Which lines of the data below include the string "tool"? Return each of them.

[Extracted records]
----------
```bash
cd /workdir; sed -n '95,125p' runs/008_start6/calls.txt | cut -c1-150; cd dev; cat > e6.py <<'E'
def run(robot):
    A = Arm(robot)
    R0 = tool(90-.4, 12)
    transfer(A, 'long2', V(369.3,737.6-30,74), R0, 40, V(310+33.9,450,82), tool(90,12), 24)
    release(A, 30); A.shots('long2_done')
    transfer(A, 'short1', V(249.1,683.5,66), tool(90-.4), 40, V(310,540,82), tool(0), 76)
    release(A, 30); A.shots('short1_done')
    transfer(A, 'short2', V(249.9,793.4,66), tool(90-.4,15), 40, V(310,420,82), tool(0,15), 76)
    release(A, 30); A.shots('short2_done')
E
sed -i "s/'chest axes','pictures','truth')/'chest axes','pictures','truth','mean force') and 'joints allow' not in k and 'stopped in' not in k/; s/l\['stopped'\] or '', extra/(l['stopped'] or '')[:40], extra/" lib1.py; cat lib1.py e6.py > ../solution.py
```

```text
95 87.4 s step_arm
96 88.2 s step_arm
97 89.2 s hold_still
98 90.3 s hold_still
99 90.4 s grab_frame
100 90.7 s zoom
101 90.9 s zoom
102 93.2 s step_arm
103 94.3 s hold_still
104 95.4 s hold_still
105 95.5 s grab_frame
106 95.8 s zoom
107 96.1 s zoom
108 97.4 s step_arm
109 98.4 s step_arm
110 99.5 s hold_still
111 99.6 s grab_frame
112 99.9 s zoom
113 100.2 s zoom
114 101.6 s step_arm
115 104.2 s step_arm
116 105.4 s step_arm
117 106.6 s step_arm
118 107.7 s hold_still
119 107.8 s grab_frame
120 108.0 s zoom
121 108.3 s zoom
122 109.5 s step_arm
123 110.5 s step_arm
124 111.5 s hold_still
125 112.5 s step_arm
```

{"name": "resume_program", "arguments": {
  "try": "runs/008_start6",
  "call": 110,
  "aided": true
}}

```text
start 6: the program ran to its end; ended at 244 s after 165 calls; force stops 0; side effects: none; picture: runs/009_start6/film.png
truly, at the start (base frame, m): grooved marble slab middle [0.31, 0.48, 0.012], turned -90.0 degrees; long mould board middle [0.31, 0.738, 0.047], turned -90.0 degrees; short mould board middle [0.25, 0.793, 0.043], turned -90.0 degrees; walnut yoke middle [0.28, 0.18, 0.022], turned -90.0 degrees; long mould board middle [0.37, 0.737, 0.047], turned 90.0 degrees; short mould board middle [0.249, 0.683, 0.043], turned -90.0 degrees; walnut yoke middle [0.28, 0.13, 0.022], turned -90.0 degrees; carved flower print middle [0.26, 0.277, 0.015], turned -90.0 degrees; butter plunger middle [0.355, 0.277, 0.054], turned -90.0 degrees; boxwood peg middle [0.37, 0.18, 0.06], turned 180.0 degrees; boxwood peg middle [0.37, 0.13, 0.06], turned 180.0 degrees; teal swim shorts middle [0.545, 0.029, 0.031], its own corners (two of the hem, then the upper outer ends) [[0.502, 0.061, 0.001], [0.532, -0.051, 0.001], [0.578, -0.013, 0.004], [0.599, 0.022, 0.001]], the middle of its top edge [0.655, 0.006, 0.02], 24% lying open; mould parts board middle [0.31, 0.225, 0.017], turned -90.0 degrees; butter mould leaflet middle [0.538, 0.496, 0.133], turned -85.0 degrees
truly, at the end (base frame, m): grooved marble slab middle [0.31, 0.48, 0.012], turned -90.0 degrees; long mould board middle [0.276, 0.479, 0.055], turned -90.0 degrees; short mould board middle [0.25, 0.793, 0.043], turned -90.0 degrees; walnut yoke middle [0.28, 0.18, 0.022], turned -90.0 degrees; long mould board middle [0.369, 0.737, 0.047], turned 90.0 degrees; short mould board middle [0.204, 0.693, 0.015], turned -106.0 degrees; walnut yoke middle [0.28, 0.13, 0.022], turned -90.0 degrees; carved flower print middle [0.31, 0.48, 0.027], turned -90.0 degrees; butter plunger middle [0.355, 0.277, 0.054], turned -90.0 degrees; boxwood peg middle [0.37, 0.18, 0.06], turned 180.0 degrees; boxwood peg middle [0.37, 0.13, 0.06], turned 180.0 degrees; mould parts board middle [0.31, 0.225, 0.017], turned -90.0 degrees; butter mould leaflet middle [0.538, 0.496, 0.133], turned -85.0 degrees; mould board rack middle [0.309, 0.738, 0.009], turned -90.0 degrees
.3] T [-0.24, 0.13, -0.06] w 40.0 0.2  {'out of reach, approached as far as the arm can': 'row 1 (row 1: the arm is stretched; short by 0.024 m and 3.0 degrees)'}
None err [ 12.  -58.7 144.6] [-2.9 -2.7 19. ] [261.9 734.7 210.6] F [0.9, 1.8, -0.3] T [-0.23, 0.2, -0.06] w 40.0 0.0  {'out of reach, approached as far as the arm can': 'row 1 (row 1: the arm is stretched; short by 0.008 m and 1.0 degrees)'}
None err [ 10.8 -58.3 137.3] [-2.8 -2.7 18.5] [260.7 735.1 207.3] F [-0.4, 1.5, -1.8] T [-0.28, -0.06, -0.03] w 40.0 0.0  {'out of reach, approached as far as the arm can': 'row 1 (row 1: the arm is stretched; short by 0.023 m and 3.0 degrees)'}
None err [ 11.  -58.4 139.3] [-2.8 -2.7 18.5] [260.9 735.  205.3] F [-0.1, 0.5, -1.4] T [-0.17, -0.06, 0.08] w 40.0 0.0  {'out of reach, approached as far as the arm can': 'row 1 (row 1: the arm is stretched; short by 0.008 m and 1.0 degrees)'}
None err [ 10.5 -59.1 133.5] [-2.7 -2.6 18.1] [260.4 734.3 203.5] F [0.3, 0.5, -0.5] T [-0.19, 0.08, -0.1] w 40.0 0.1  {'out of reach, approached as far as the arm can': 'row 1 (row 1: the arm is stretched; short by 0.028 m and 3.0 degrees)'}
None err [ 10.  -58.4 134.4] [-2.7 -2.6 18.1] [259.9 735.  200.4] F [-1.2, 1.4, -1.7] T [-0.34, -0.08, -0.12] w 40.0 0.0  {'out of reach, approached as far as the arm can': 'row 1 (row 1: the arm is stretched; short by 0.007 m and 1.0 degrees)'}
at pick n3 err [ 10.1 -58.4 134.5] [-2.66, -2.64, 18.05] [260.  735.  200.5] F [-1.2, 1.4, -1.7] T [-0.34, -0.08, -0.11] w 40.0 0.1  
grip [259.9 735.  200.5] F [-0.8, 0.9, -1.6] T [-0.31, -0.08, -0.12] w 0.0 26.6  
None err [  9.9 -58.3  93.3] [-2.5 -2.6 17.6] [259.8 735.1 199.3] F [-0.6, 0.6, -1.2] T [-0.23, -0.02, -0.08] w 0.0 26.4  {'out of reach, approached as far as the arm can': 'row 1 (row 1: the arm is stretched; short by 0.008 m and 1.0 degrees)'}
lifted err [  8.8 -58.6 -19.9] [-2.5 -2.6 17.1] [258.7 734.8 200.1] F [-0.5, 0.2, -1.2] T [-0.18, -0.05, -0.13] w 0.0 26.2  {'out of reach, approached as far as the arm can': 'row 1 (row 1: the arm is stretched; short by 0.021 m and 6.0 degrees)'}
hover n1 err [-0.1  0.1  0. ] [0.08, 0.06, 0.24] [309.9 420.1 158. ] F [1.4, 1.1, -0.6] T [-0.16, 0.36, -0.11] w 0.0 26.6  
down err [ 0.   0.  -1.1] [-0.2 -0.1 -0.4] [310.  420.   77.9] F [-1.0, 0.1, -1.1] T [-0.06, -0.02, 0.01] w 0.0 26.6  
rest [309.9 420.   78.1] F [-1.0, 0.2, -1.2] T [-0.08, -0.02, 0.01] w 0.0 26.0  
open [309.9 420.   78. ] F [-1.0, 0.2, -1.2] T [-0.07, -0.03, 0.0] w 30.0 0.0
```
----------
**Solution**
    R0 = tool(90-.4, 12)
    transfer(A, 'long2', V(369.3,737.6-30,74), R0, 40, V(310+33.9,450,82), tool(90,12), 24)
    transfer(A, 'short1', V(249.1,683.5,66), tool(90-.4), 40, V(310,540,82), tool(0), 76)
    transfer(A, 'short2', V(249.9,793.4,66), tool(90-.4,15), 40, V(310,420,82), tool(0,15), 76)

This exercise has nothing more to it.